When Pakistan’s finance minister pens a long article, as Ishaq Dar recently did, saying that the country’s debt position is not bad you can be sure that the situation is alarming. When finance ministers protest too much it’s a sure sign of trouble.

And the power sector’s circular debt is back with a vengeance, independent power producers threatening to invoke sovereign guarantees to get their dues paid. Ending circular debt soon after coming to office was an achievement the PML-N was fond of touting as evidence of its success in resolving Pakistan’s power crisis. Now the nightmare is back with IPPs taking out longish newspaper ads to warn of the steps they are contemplating.

When a pro-Nawaz Sharif English newspaper---no names, please, we don’t want to step on sensitive toes---says apropos of circular debt that Pakistan seems to be in for a long, hot summer the warning should be taken seriously. After all this is a warning from friendly quarters, not something coming from the media wing of the Tehrik-i-Insaf.

Just a day or two ago there was a front-page report in another English newspaper rubbishing the water and power ministry’s oft-repeated claim that the power sector had been turned around. Nonsense, says this report which is based on the findings of a German state-owned development bank. It acknowledges that power generation has improved since Nawaz Sharif became prime minister but says damningly enough that this relative increase comes from three power stations started not by this but previous governments---Muzaffargarh, Jamshoro and Guddu. Nandipur which has added something to the national grid was also started well before 2013.
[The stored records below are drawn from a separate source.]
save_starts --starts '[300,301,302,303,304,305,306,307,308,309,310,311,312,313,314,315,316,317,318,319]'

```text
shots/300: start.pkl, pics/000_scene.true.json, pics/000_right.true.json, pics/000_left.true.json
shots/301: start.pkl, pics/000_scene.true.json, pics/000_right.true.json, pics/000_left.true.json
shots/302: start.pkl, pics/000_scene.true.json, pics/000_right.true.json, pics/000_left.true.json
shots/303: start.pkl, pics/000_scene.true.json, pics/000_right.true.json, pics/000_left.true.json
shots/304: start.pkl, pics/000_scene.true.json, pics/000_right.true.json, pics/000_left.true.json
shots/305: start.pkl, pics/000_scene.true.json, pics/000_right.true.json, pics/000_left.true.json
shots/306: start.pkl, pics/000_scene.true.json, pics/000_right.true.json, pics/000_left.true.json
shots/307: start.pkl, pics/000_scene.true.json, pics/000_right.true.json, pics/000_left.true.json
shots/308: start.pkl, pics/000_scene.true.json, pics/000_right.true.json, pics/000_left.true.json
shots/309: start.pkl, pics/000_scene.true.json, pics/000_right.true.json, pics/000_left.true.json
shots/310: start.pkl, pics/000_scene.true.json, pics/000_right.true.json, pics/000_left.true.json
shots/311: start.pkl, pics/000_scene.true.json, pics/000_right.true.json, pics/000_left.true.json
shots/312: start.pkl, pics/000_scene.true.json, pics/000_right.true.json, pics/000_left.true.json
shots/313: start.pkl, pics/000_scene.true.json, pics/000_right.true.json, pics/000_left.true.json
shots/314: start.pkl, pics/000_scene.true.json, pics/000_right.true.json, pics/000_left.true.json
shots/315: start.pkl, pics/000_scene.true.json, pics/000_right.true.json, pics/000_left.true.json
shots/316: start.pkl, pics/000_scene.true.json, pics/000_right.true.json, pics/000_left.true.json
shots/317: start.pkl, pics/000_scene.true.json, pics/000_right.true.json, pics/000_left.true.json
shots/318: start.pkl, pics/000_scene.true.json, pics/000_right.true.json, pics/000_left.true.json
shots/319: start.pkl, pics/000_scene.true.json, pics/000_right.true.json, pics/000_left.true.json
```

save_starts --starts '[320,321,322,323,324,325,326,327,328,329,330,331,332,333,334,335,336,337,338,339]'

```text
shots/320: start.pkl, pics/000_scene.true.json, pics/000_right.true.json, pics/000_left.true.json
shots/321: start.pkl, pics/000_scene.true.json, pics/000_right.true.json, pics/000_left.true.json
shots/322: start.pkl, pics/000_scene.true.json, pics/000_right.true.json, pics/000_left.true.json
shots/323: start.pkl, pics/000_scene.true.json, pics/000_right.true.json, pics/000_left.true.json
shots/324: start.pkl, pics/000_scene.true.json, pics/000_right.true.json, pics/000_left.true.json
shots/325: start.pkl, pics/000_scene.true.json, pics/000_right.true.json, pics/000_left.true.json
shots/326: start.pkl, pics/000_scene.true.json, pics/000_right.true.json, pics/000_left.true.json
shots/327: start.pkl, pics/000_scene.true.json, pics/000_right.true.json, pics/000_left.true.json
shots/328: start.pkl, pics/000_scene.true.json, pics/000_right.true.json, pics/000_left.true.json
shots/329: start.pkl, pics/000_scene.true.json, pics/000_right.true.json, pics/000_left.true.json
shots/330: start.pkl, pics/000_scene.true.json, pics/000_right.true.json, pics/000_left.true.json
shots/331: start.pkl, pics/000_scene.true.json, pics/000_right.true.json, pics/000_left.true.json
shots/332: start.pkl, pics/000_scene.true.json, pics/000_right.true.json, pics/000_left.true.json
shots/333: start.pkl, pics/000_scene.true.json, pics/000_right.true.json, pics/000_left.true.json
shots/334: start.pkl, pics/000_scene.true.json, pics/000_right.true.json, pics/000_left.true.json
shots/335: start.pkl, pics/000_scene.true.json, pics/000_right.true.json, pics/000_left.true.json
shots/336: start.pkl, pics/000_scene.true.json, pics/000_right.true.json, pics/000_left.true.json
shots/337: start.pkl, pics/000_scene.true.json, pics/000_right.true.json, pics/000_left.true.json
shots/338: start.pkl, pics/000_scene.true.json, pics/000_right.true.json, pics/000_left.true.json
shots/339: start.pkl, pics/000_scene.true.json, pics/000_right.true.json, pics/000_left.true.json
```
Quoting the government’s own sources the report highlights the government’s total failure to carry out anything by way of power sector reforms like cutting line losses and improving power distribution.

Things are worse on the agricultural front with cotton production---cotton being our main money-earning crop---falling and prices of most commodities depressed and farmers complaining of getting a raw deal from a government which draws most of its support from Punjab’s urban centres and over the years has shown little interest in the problems of the farming communities.

So what exactly are the PML-N governments---in Islamabad and Lahore---beating their chests about? What will they be celebrating round election time? If exports and remittances are down from what they were last year, or the year before, or during the Zardari government, what will the PML-N brandish as its achievements when it goes to the people?

Agreed that the PML-N is good at publicity and it spends huge amounts on it. In charge of publicity is no less a person than the prime minister’s talented daughter, Maryam Nawaz, now unfortunately caught in that mother of scandals, the Panama affair. But to be really effective a publicity drive has to be based not just on flash and gimmicks but on something substantial. So what will they sell when the elections come? And if anyone in the PML-N thinks the 2018 elections are going to be easy he or she needs to think again.

Was it the Lahore Metro which got the PML-N its votes in 2013? The PML-N came out on top because of two factors: a) the revulsion the ordinary Punjabi voter had come to feel for the PPP and b) the PTI’s unpreparedness. It was a vote against Zardari and against all the stuff, from corruption to mis-governance, associated with the PPP. And the PTI was woefully unprepared. It had committed the folly of holding intra-party elections just before the elections and, besides, many of its contesting candidates were new to the political scene.

And let’s not forget that at the last moment Imran Khan had that accident which put him on a hospital bed when he should have been taking out his last rally in Lahore. These small things matter and people base their gut reactions on them.

There was another thing going for Nawaz Sharif. It was said about him that he had never been allowed to complete his term as prime minister, ousted from office by a presidential decree in 1993 and by a coup d’etat in 1999. Given a chance to complete his term he would work wonders. This was the myth surrounding him.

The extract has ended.